Adultos — Marian Keyes

Ana Luz Damasceno
5 min readJan 19, 2022

“Adultos” foi a segundo livro que li de Marian Keyes, o primeiro foi “Melancia”, um bom livro, mas o segundo definitivamente foi especial para que eu pudesse me encantar pela escritora.

Já havia lido diversos elogios sobre a autora, então sempre soube que estava lidando com uma pessoa de boa escrita, porém não imaginava que estaria lidando com a escrita de uma pessoa tão genial. Em “Adultos”, Marian teve o jogo de cintura necessário para conseguir desenvolver de forma profunda e real não apenas um par de personagens, mas toda uma família, mais especificamente, sete personagens: Jessie, Jhonny, Ed, Cara, Liam, Nell e Ferdia, além dos outros personagens, com menos camadas, mas igualmente impecáveis.

Trata-se de uma obra sobre pessoas reais, longes de uma caixa que defina e molde seus comportamentos, mas pessoas que têm flores e espinhos, vontades e relutâncias, dias bons e dias ruins, seus próprios anjos e demônios. É difícil não se identificar com algum personagem, ou se identificar com todos em alguns momentos, até mesmo com aquele mais babaca, afinal, só nunca foi um babaca quem não teve a coragem de reconhecer alguns de seus comportamentos. Porém, sendo uma história sobre pessoas, é difícil que não seja uma história sobre amor, em suas diversas formas, e não amores idealizados, que seguem uma linha reta em direção ao final feliz, mas amores repletos de altos e baixos, com seus momentos difíceis, de estresse, de compreensão, de vulnerabilidade.

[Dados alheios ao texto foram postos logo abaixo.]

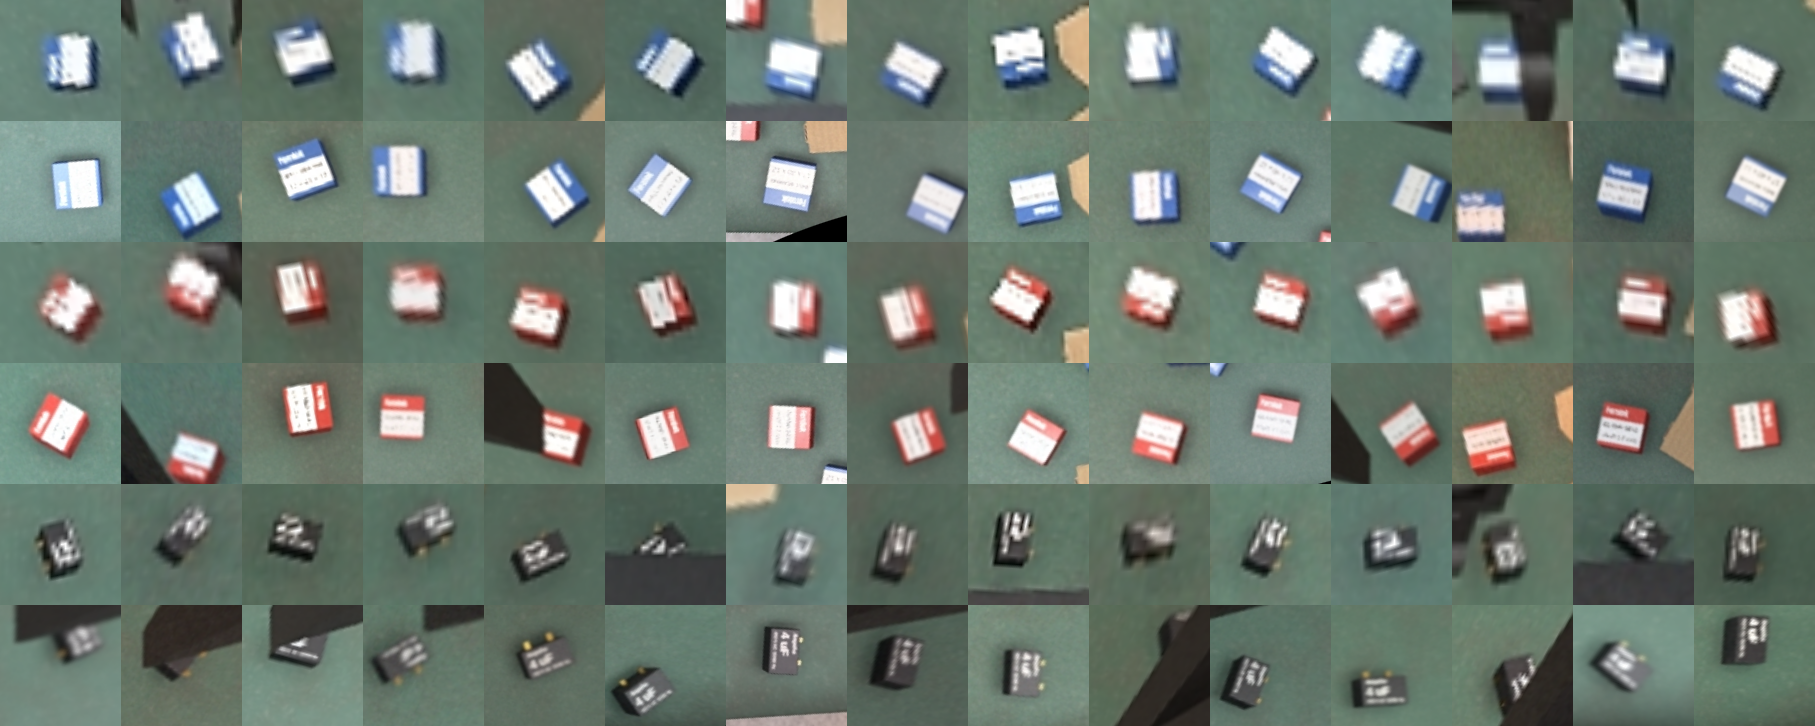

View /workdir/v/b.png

É, definitivamente, um livro sobre ser vulnerável, independentemente de quem esteja tendo a permissão de ver tal vulnerabilidade, é sobre ela estar ali, e sobre como ser adulto é aceitá-la, é saber que o amor existe na vulnerabilidade.

“Quando éramos crianças, achávamos que, quando virássemos adultos, não seríamos mais vulneráveis. Mas crescer é aceitar a vulnerabilidade… Estar vivo é ser vulnerável.” — Madeleine L’Engle

A trama gira em torno de uma família, os Casey, uma família artificialmente unida devido aos esforços de Jessie, a mulher de um dos três irmãos Casey, Jhonny, que fora o melhor amigo de seu falecido marido, Rory. Jessie é dona de uma empresa, na qual trabalha com Jhonny e em que um dia também havia trabalhado com Rory; é uma mulher durona, mas insegura, que sente como se precisasse mover o mundo para que alguém pudesse realmente gostar dela, como se precisasse comprar as pessoas para que estivessem ao seu lado. E a mesma insegurança aparece em seu marido, um homem elegante, mas que esconde o medo de ser substituível, de ser apenas uma segunda opção, de que nunca será bom o suficiente, e que vive com o sentimento de ser apenas uma decepção para o próprio pai.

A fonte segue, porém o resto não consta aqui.